Nils Borden „Nowe prądy w teorii i praktyce socjonicznej ostatnich lat – rekapitulacja dokonań” (Biuletyn IRS, nr 32/48. Do użytku wewnętrznego)
Tonkai zdążył zapomnieć o głodzie i bólu żołądka. Już widok posterunków brygady specjalnej, rozstawionych wokół budynku Instytutu sprawił, że awantura z Onny oraz wszystkie wydarzenia ostatniego dnia stały się odległe i mało istotne. W czasie, gdy dwóch zbirów w kuloodpornych kamizelkach, kaskach i naramiennikach przypominających ogromne, obwieszone bronią chrząszcze, oglądało jego przepustkę, dostrzegł nad budynkiem wyraźną na tle czarnego nieba poświatę. Sączyła się znad dachu w miejscu, gdzie znajdowało się lądowisko. Nad miastem niósł się cichy, charakterystyczny świst silników lądujących flajterów.
– Proszę – powtórzył dryblas, trzymając w wyciągniętej ku niemu ręce kartę przepustki. Tonkai opuścił głowę i bez słowa skierował się ku wejściu.
Zdążył jeszcze spostrzec, że większość okien Instytutu była ciemna, jedynie dwa lub trzy jarzyły się słabo. Gdyby nie pancerki gwardii na otaczającym budynek parkingu i rozpalone lampy lądowiska, można by pomyśleć, że Instytut jest pusty i uśpiony jak w zupełnie normalną noc.

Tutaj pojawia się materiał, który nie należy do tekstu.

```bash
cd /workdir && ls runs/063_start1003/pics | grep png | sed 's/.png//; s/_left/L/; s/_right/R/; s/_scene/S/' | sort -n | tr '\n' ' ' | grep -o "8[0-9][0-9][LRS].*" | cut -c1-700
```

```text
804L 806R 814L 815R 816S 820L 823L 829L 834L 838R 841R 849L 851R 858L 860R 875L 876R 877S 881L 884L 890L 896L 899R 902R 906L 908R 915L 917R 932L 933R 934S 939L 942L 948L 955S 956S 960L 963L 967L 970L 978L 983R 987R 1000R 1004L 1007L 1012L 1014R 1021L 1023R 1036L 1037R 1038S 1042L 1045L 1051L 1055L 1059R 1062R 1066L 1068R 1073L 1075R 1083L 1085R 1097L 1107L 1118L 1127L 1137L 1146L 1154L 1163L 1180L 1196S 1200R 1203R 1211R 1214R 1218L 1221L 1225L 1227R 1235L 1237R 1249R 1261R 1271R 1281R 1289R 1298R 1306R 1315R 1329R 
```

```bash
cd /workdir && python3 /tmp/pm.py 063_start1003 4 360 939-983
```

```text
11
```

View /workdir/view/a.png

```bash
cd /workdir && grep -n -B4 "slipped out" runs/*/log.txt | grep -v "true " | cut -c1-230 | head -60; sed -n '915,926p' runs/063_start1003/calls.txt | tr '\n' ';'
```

Przy wejściu musiał pokazać wezwanie i przepustkę po raz drugi, tym razem już strażnikom, pełniącym normalny dyżur na portierni. Obok nich stał barczysty facet w cywilu, z wygolonymi na stalowy kolor policzkami. Zmierzył Tonkaia badawczym spojrzeniem i bez słowa skinął głową w stronę holu. Spod niedopiętej marynarki wystawała mu kolba udarowego pistoletu.
Tego typu bronią posługiwali się w zasadzie tylko ochroniarze. Miała bardzo ograniczony zasięg i niedużą celność, ale trafienie z bliska przerabiało przeciwnika na proszek. Obecność przy wejściu faceta z udarowcem pod pachą dawała absolutną pewność, że w budynku znalazł się jeden z ludzi rzadko na co dzień opuszczających piątkę. Tonkai wprawdzie nie potrzebował tego rodzaju wskazówki, podpis pod wezwaniem wystarczał w zupełności. Nadal jednak nie rozumiał, co mogło skłonić senatora do nieoczekiwanej wizyty w Arpanie i dlaczego zechciał on wezwać spotkać się z kapitanem Tonkaiem.